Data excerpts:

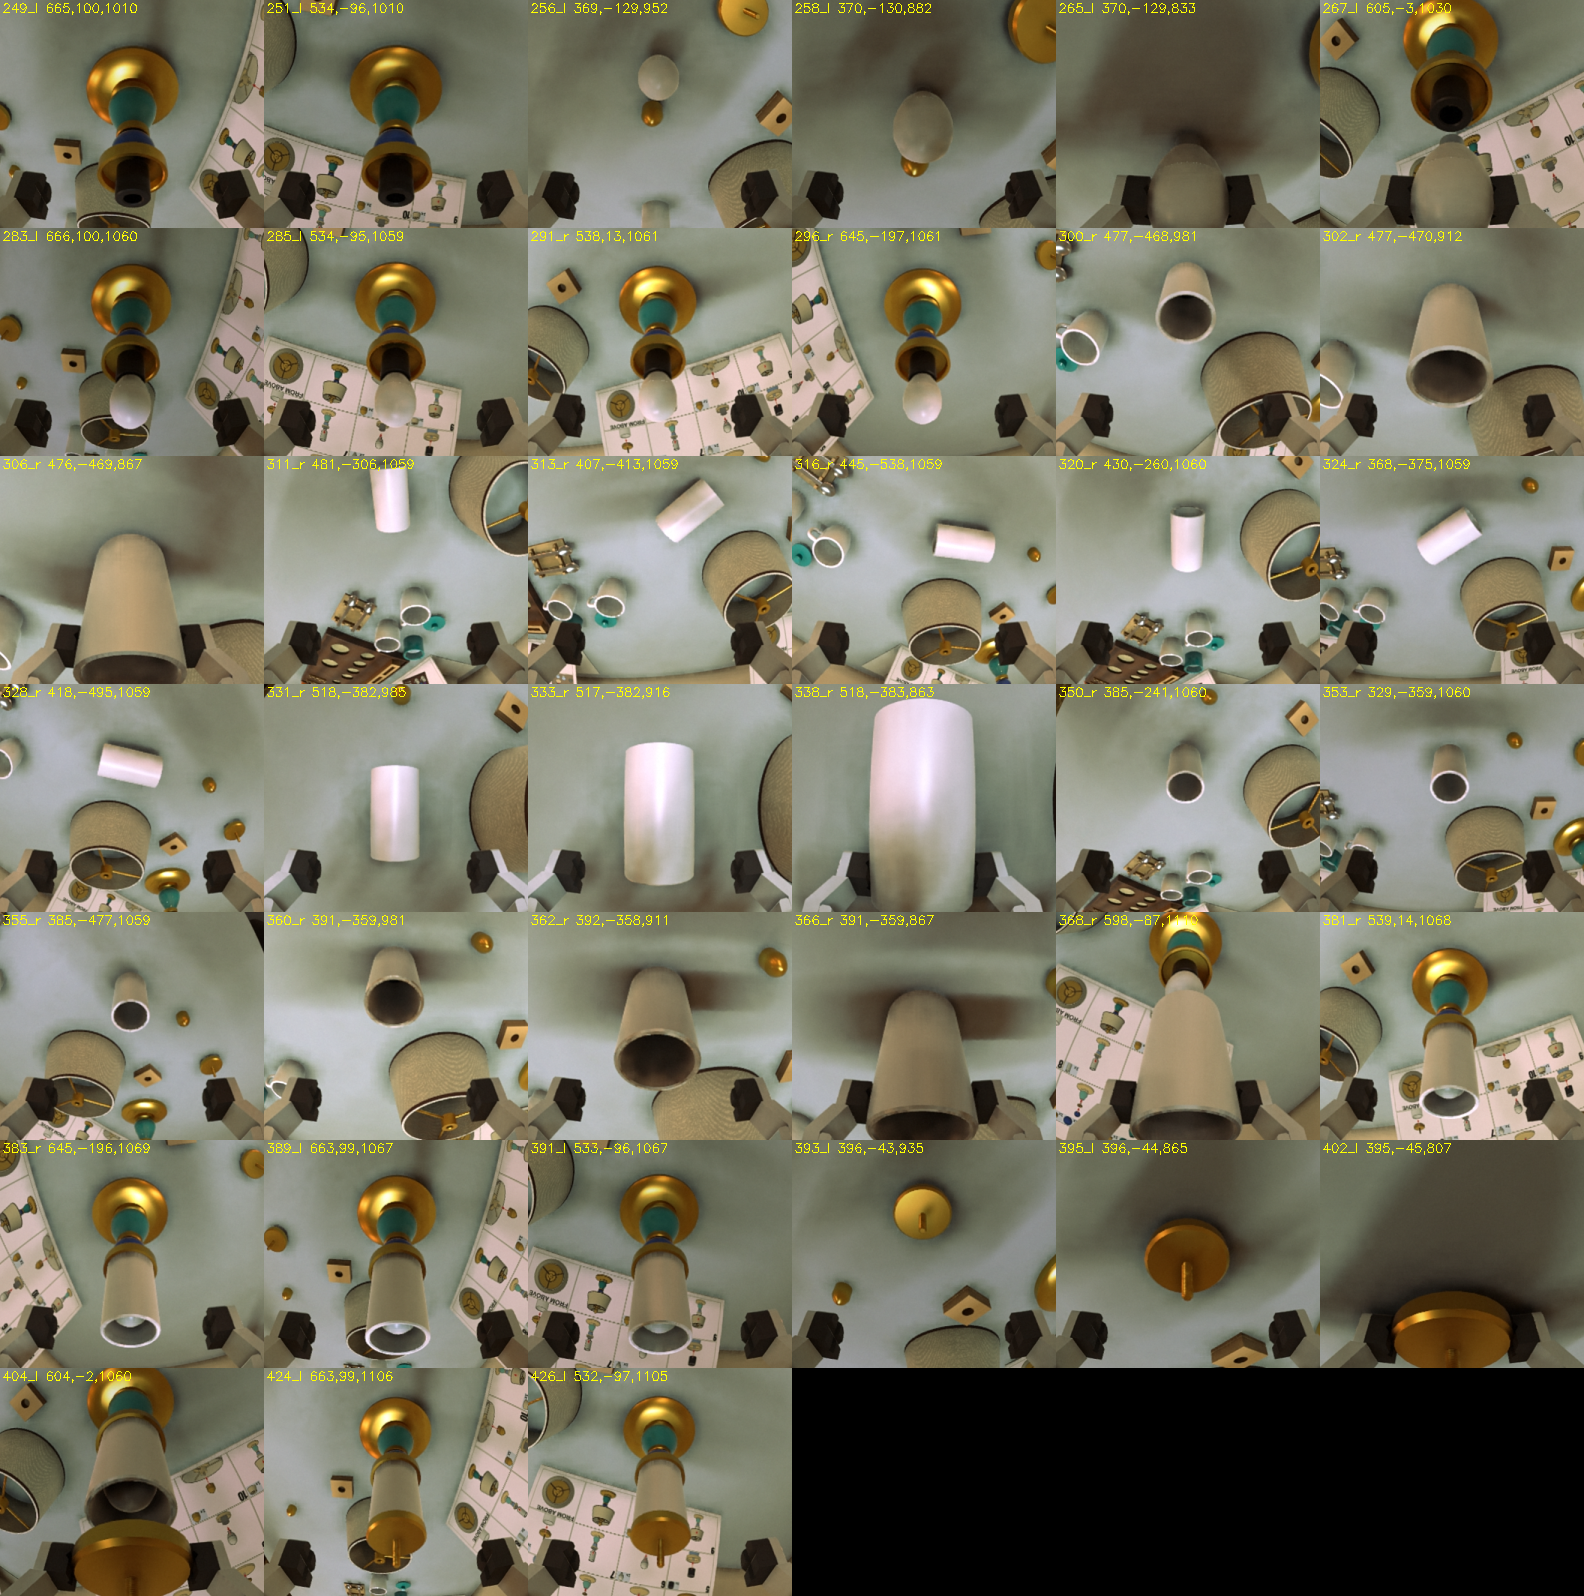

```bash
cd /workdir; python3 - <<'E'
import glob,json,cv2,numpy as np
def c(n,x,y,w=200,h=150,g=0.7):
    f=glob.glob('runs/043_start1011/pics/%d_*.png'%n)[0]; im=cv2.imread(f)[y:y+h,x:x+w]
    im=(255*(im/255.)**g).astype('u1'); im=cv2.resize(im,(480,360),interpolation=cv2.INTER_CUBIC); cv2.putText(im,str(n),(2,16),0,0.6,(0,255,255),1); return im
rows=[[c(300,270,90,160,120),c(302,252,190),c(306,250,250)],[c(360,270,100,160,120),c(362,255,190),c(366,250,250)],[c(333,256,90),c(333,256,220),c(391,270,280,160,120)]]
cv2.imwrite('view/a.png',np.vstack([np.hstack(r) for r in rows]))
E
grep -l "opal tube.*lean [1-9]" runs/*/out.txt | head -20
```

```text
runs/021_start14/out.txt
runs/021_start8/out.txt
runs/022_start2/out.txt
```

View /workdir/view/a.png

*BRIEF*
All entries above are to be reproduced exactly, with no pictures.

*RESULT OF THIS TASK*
```bash
cd /workdir; python3 - <<'E'
import glob,json,cv2,numpy as np
def c(n,x,y,w=200,h=150,g=0.7):
    f=glob.glob('runs/043_start1011/pics/%d_*.png'%n)[0]; im=cv2.imread(f)[y:y+h,x:x+w]
    im=(255*(im/255.)**g).astype('u1'); im=cv2.resize(im,(480,360),interpolation=cv2.INTER_CUBIC); cv2.putText(im,str(n),(2,16),0,0.6,(0,255,255),1); return im
rows=[[c(300,270,90,160,120),c(302,252,190),c(306,250,250)],[c(360,270,100,160,120),c(362,255,190),c(366,250,250)],[c(333,256,90),c(333,256,220),c(391,270,280,160,120)]]
cv2.imwrite('view/a.png',np.vstack([np.hstack(r) for r in rows]))
E
grep -l "opal tube.*lean [1-9]" runs/*/out.txt | head -20
```

```text
runs/021_start14/out.txt
runs/021_start8/out.txt
runs/022_start2/out.txt
```

View /workdir/view/a.png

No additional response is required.